The idea of constantly iterating on a product or monitoring how new software is performing after it launches isn’t something that government has done particularly well. Liz Odar, Director of Asylum, recalled when the I-90 form used to renew or replace green cards was brought online to help speed up the process.

The project launched and attention quickly shifted to the next project. It wasn’t until a year later that DHS leadership reached out asking the team to figure out why process times hadn’t improved. Odar explained that although the form was online it was basically a digital copy of the paper form. She stressed that the set-it-and-forget-it mindset cannot work with government projects, especially those as dynamic as digital initiatives.

5. Know the value of design.

Unfortunately, there is no clear career track for designers in government, but their skills are needed. Having service and interaction designers, for example, can help the engineers and product owners more effectively solve problems, Miller said.

“We’re doing that in the contracting space. too,” he noted. “We come in, and we prove out concepts like design does work as a part of cross-functional teams. And so we prove that by being on the ground.”

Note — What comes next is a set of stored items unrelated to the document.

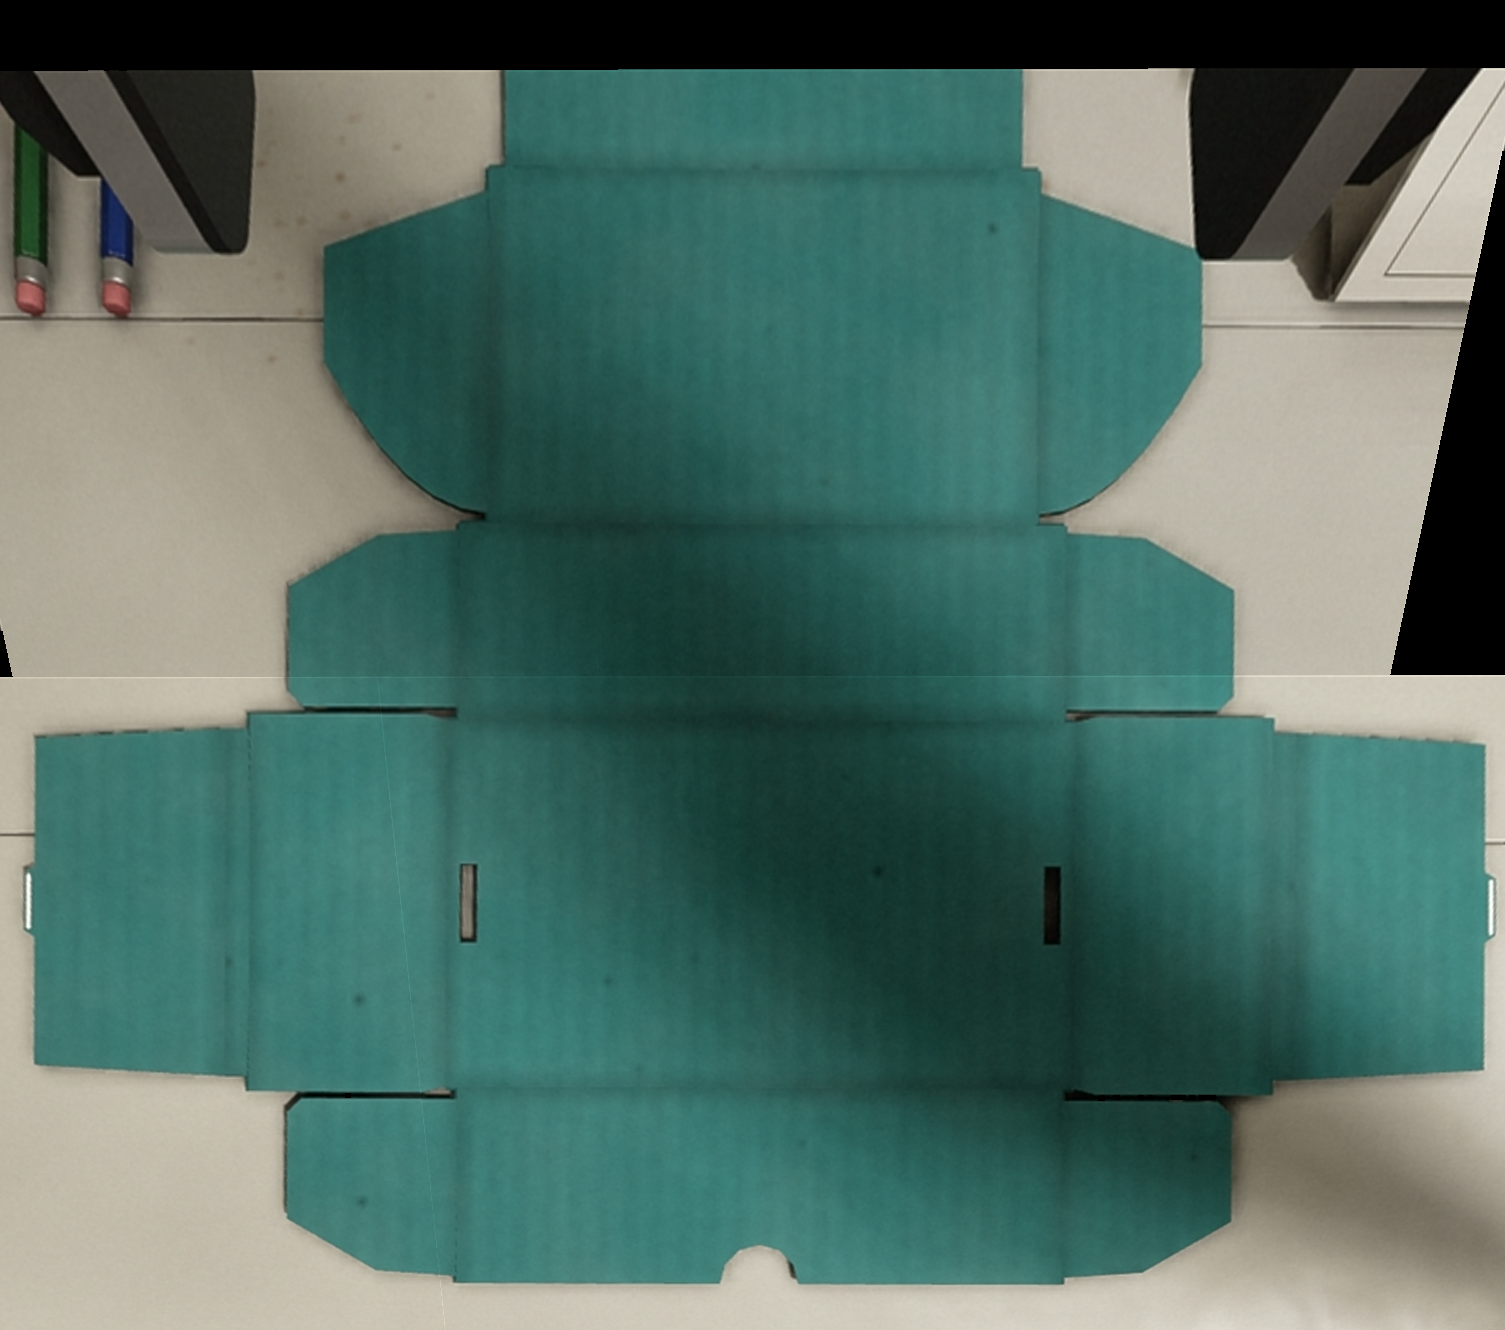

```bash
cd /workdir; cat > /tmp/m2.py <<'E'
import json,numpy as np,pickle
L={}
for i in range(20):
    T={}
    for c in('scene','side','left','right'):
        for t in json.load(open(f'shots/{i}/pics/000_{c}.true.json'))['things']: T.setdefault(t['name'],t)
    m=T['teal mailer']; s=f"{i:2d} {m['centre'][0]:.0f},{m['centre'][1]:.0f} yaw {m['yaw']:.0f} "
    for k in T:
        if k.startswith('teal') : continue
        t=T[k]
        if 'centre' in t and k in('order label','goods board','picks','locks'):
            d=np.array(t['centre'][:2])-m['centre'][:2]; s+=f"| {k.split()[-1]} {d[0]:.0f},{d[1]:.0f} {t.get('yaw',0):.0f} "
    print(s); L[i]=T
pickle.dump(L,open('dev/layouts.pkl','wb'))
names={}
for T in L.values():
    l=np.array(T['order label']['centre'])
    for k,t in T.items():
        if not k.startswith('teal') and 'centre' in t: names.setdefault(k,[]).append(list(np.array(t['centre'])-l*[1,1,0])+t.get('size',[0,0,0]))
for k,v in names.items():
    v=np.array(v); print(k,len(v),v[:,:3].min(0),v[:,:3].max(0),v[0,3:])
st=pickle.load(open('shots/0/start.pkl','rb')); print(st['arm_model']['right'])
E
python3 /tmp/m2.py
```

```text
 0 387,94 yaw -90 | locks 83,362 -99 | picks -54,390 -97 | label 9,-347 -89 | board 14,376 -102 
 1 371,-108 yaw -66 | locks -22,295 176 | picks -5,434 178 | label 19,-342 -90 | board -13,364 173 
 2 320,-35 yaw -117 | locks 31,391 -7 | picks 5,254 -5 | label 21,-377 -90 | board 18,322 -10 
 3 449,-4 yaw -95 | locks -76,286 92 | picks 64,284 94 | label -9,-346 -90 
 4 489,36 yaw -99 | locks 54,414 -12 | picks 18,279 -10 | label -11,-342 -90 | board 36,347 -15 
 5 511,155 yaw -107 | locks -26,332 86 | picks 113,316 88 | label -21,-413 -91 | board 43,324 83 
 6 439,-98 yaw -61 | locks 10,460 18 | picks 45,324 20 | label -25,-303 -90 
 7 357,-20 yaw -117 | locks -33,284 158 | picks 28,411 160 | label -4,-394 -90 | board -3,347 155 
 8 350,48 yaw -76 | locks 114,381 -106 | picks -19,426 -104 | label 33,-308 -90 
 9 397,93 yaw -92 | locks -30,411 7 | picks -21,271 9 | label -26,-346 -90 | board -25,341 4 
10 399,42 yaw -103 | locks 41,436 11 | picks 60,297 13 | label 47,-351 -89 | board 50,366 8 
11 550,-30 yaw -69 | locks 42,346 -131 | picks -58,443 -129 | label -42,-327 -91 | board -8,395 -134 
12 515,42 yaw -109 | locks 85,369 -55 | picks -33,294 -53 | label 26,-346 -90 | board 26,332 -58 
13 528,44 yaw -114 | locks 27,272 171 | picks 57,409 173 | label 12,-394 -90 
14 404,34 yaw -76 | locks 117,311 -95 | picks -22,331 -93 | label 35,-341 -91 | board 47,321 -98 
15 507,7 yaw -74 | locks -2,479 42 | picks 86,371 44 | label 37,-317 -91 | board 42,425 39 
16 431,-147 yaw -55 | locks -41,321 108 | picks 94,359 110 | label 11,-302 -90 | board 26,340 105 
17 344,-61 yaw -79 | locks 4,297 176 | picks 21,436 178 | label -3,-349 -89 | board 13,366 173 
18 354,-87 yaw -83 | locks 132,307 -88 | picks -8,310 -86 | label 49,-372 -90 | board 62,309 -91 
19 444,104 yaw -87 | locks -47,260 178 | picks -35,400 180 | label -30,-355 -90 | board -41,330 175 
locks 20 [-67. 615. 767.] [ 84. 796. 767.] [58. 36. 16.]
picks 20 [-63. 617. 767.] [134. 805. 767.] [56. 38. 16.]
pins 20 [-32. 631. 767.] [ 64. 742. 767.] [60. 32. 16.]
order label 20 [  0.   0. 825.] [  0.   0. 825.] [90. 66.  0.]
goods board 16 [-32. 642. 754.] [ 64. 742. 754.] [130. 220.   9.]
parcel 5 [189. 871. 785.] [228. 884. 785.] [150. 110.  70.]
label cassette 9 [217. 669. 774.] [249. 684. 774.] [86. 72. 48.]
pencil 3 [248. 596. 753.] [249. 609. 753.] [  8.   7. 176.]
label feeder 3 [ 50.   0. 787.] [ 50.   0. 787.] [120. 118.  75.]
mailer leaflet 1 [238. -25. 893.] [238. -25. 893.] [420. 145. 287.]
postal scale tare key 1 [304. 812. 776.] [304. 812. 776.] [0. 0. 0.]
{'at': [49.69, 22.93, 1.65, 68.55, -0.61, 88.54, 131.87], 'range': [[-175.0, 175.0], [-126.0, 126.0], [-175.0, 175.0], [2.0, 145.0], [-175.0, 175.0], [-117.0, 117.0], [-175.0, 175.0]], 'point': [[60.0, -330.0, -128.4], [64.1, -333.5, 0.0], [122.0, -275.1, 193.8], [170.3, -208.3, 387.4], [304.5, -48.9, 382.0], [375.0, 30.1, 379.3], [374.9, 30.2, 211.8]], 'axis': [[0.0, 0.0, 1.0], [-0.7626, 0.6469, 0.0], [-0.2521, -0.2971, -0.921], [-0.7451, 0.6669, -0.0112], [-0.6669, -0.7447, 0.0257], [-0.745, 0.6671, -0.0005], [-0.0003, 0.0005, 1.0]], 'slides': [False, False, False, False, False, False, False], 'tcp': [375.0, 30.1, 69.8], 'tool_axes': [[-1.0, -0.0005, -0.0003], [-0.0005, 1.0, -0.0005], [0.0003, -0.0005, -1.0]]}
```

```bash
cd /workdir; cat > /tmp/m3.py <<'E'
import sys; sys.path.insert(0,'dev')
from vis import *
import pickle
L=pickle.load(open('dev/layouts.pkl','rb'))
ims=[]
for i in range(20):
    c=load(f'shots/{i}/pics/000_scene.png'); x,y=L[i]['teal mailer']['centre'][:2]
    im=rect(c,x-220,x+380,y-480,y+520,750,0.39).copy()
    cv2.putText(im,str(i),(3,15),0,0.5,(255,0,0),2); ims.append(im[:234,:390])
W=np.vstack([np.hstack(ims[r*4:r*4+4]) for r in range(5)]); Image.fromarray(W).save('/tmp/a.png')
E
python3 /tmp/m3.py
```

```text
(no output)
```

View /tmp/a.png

At U.S. Citizenship and Immigration Services (USCIS), the team uses design to subjectively test whether a company can actually deliver software and if contractors know what they’re doing. The team has also used tech challenges to test companies’ design capabilities.

“The number one tactic that I think that a lot of government agencies could do is appointing design- background advisors or evaluators on those contract teams,” Miller said. Not enough agencies have design experts at the table who can tell if vendors know what they’re doing or are simply using the right jargon.